The SEC usually sets a quiet period between public filing of the prospectus and IPO completion to restrict companies from public promotion. In 2004, before Google’s IPO, Playboy published a prior interview with its two founders, causing lawyers and bankers to panic, fearing the SEC would force a delay. Ultimately, Google had to print the full interview in the revised prospectus to appease regulators.
However, the current SEC has clearly signaled it does not intend to restrict SpaceX. In February this year, Musk spoke on a podcast about SpaceX bringing data centers into space in the future; despite comments that "Musk is hyping the SpaceX IPO," the listing process proceeded with no intervention.
Limiting Shareholder Lawsuits, Legal Protection Mechanism Weakened
Among all unconventional actions, SpaceX's limitation of shareholder legal rights may have the deepest impact.

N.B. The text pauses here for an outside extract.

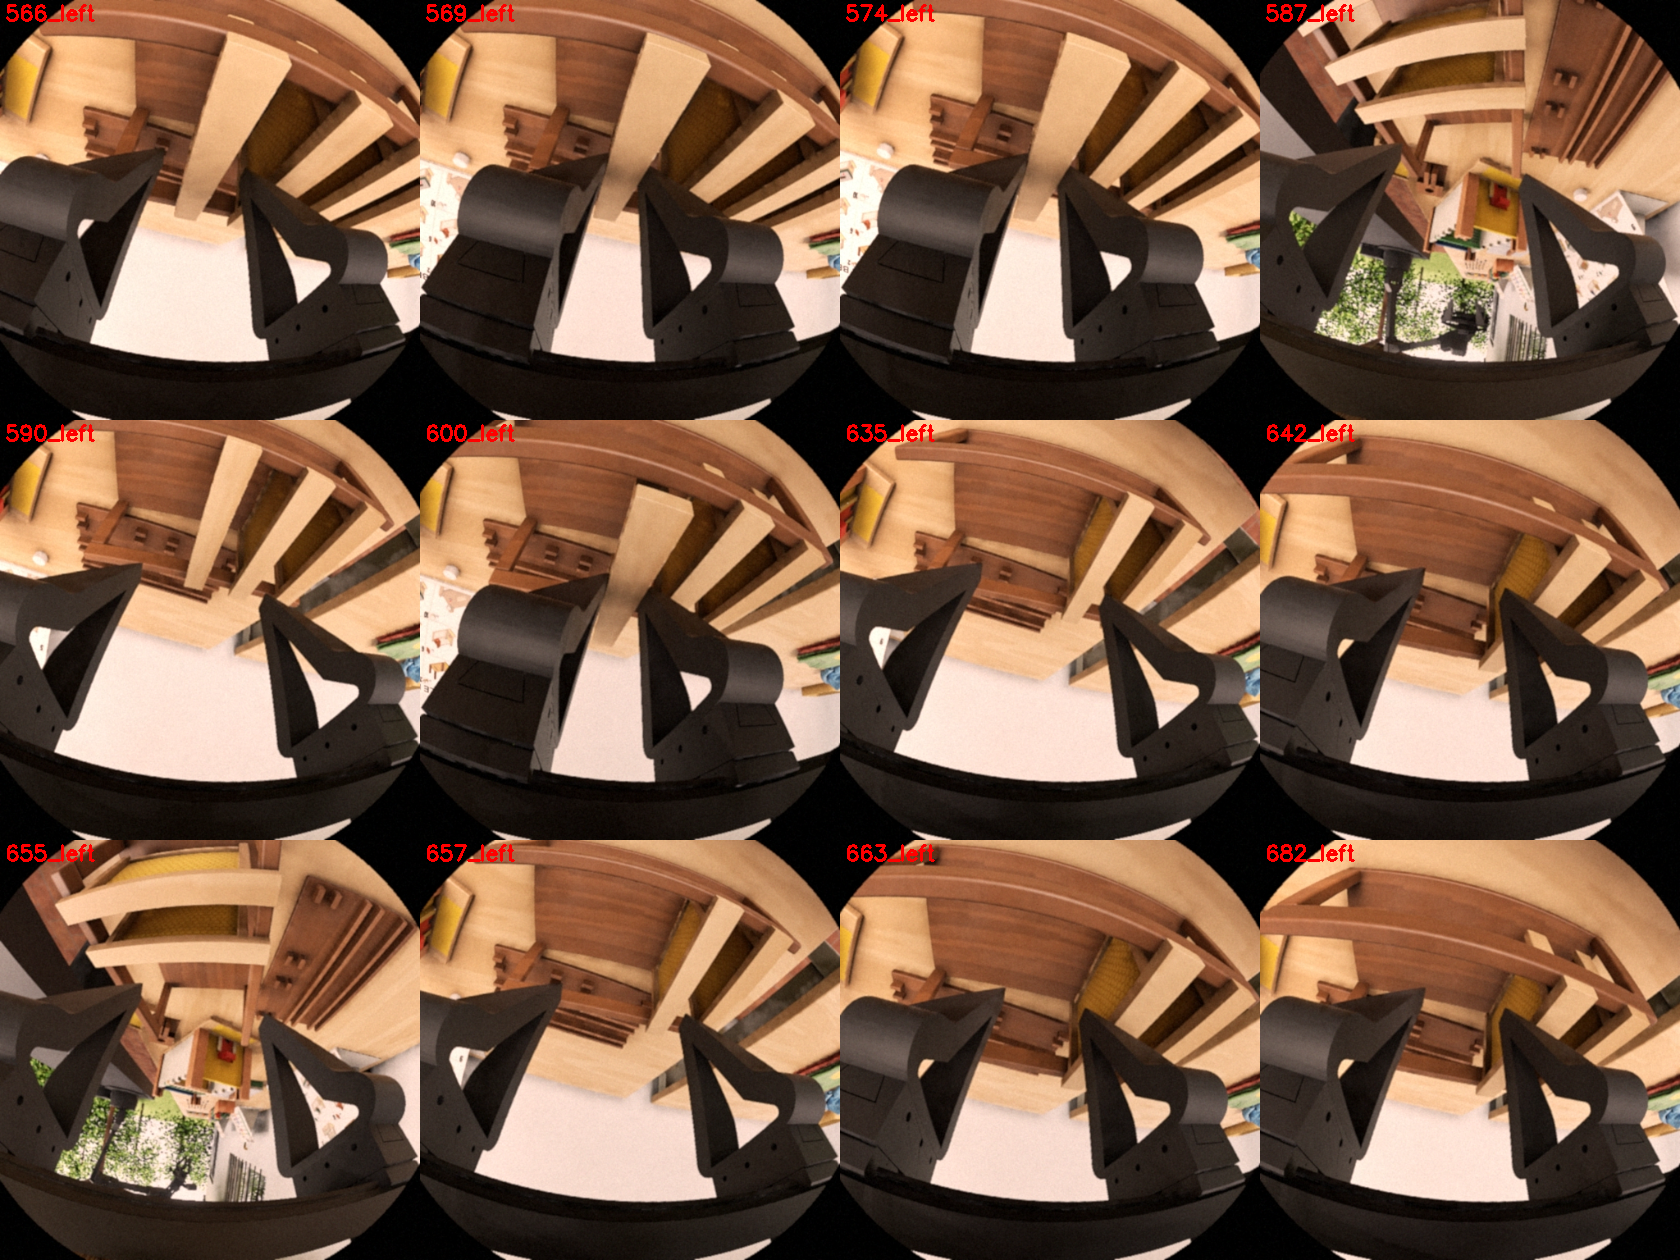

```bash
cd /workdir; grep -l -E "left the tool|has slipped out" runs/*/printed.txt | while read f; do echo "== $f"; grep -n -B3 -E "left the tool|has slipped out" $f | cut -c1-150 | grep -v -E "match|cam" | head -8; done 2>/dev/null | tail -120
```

According to SpaceX's charter, shareholders’ rights to sue are explicitly restricted, and some dispute matters are required to be resolved through arbitration. This means that if management makes materially misleading statements, shareholders cannot invoke the usual legal mechanisms to hold them accountable.
According to the SEC's IPO rules, companies and their advisors can be held legally responsible for lawsuits by shareholders over misleading statements. Although in practice, banks and law firms are rarely involved in such lawsuits and indemnification clauses in underwriting agreements usually shift risk back to the company, advisors have always maintained a high degree of caution. SpaceX’s move further weakens the internal motivation for external advisors to remain prudent.
Jay Ritter pointed out that for years, it’s primarily been lawyers and bankers who have constrained management and company behavior. By circumvention through charter arrangements, SpaceX effectively removes this traditional check-and-balance from IPOs at the institutional level.
Precedent Effect: OpenAI, Anthropic May Follow
SpaceX’s listing approach may be setting a new benchmark for the entire industry.
Industry observers believe SpaceX’s series of actions has opened the door for other large tech companies to go public. OpenAI and Anthropic are seen as the next batch of heavyweight IPO candidates, and both are closely watching SpaceX’s listing process.
Musk already has a similar "demonstration effect"—when he received a compensation package from Tesla worth more than a trillion dollars, executives at other companies quickly followed suit, launching large-scale equity incentive plans.
If SpaceX successfully completes its listing, its practices in disclosure, public promotion, and restriction of shareholder rights may become the new template for the next generation of tech giants’ IPOs, fundamentally reshaping this thirty-year-old market tradition.